6/10/08

Jueves 25 de septiembre de 2008








Si algo bueno tenía para nosotros haber pasado de las zonas eminentemente indígenas a un lugar tan criollo como Puebla, era que a cualquier hora se podía disfrutar de una cafetería con encanto, y tomar un expreso bien cremoso mientras se hojeaba el periódico. Claro, que para desayunar, eran ganas de amargarse; la sección internacional y financiera relataba en tiempo real la hecatombe en la que nos adentrábamos como marcados por un sino inalterable. Ya en abril, cuando viajaba a lomos de una bicicleta por Asia, tenía la sensación de que este viaje era el último que podría hacer en un mundo que en poco tiempo no recordaría si quiera a sí mismo. Por eso, sobre todo, estaba aprovechando este año como si fuera la fiesta final del Titanic antes de sumergirse para siempre.

Y las noticias locales no eran más tranquilizadoras, siempre al estilo de “Aparecen 20 ejecutados en Tijuana”. Las conversaciones de cafetería, las de las abuelitas esperando la vez en la tienda del pan, o las que se podían escuchar en cualquier esquina, a menudo versaban sobre pistoleros, ajustes de cuentas, o algún sicario que había sido encontrado en pedacitos después de haber sufrido una tortura inhumana… México, como gran parte de este lado del mundo, era un país de origen apasionado que solía llevar las pasiones demasiado lejos. Y la creciente violencia, la guerra entre bandas rivales de narcos que estaba sembrando el país de cadáveres mutilados al más puro estilo azteca, y la estrategia del miedo que, como en el resto del mundo, estaba usando la derecha para ganar elecciones y reducir los derechos civiles al mínimo, habían conseguido sumergir al común de la gente en una psicosis colectiva, en un terror findelmundista que se respiraba en cualquier rincón de sus ciudades. La gente estaba acostumbrada a ver armas de asalto en la calle; los guardas jurados, los escoltas de algún cargamento valioso, o los mismos policías, se paseaban tranquilamente a cualquier hora del día o de la noche con sus fusiles de repetición y sus chalecos antibalas, entre las familias con niños y las ancianas bolso en mano. Y nadie más que nosotros parecía asombrarse; si algo he aprendido en tantos viajes, es que la capacidad del ser humano de adaptarse a cualquier cosa, por extrema que sea, es infinita… Así que ojo, tal vez hay que ir poniendo las propias barbas a remojar.

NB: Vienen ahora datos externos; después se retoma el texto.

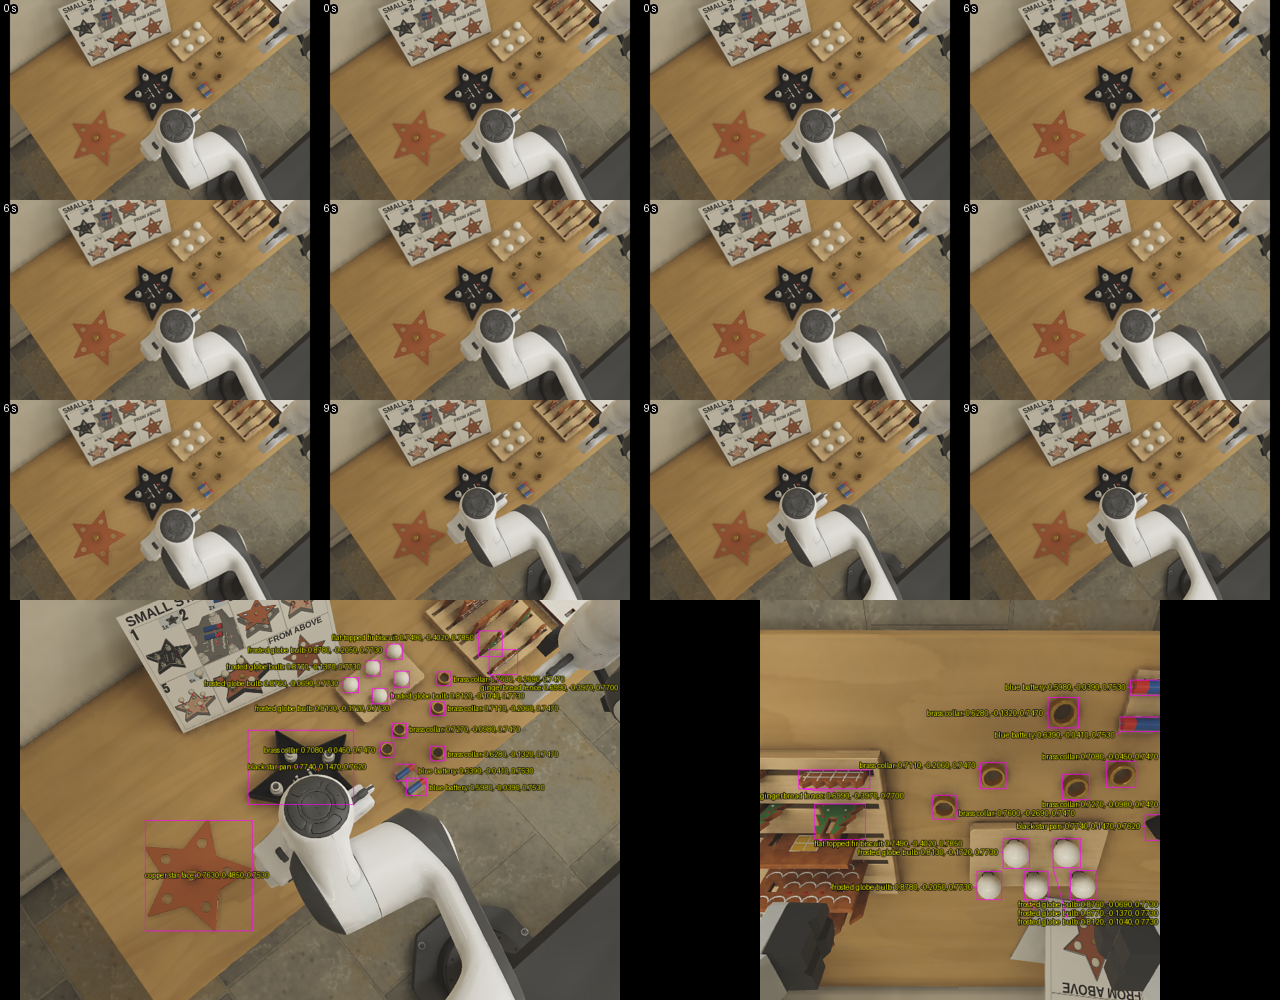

Como los volcanes seguían encapotados, nos decidimos por una visita corta a Amozoc, un pueblito en el que la guía situaba una casa de Hernán Cortés y el rollo, el lugar donde los rebeldes indígenas eran torturados o ajusticiados en los principios de la conquista. Mientras esperábamos el autobús pasó por encima de nosotros un helicóptero con dos Rambos armados con fusiles de asalto, chalecos y cascos de guerra, colgados de los patines, y listos para abrir fuego al sobrevolar los barrios marginales en los que se adentraban y que oteaban como a la caza. Más de lo mismo, y nadie parecía alterarse.









La guía estaba equivocada, no era Amozoc donde se encontraba el rollo, sino Tenejapa, unos kilómetros después; así que continuamos hasta este pueblo, que no tenía mucho más que estas dos atracciones que ofrecer al visitante. El rollo no era la típica picota con forma de columna y horca, sino todo un imponente torreón decorado con esculturas de hechura prehispánica y demoníaca apariencia. De las paredes colgaban los grilletes a los que eran atados los reos para el castigo. La plaza en que se enclavaba le daba un curioso contraste, lleno de una bulliciosa actividad que se desarrollaba bajo sus árboles frondosos. De la casa de Hernán Cortés no quedaba mucho, y estando en manos privadas no se podía ni visitar, así que nos conformamos con el rollo y un agradable paseo.








De vuelta a Puebla decidimos ver una película de época, desarrollada en la misma ciudad de Puebla a comienzos del tumultuoso siglo XX; un buen retrato de los comienzos de la cultura mestiza mexicana actual, en la que la violencia política era el pan de cada día, y en el que diferentes grupos de intereses de las élites pugnaban entre sí por perpetuarse en el poder y la riqueza a costa de cualquier cosa, asesinando y torturando sin miramientos.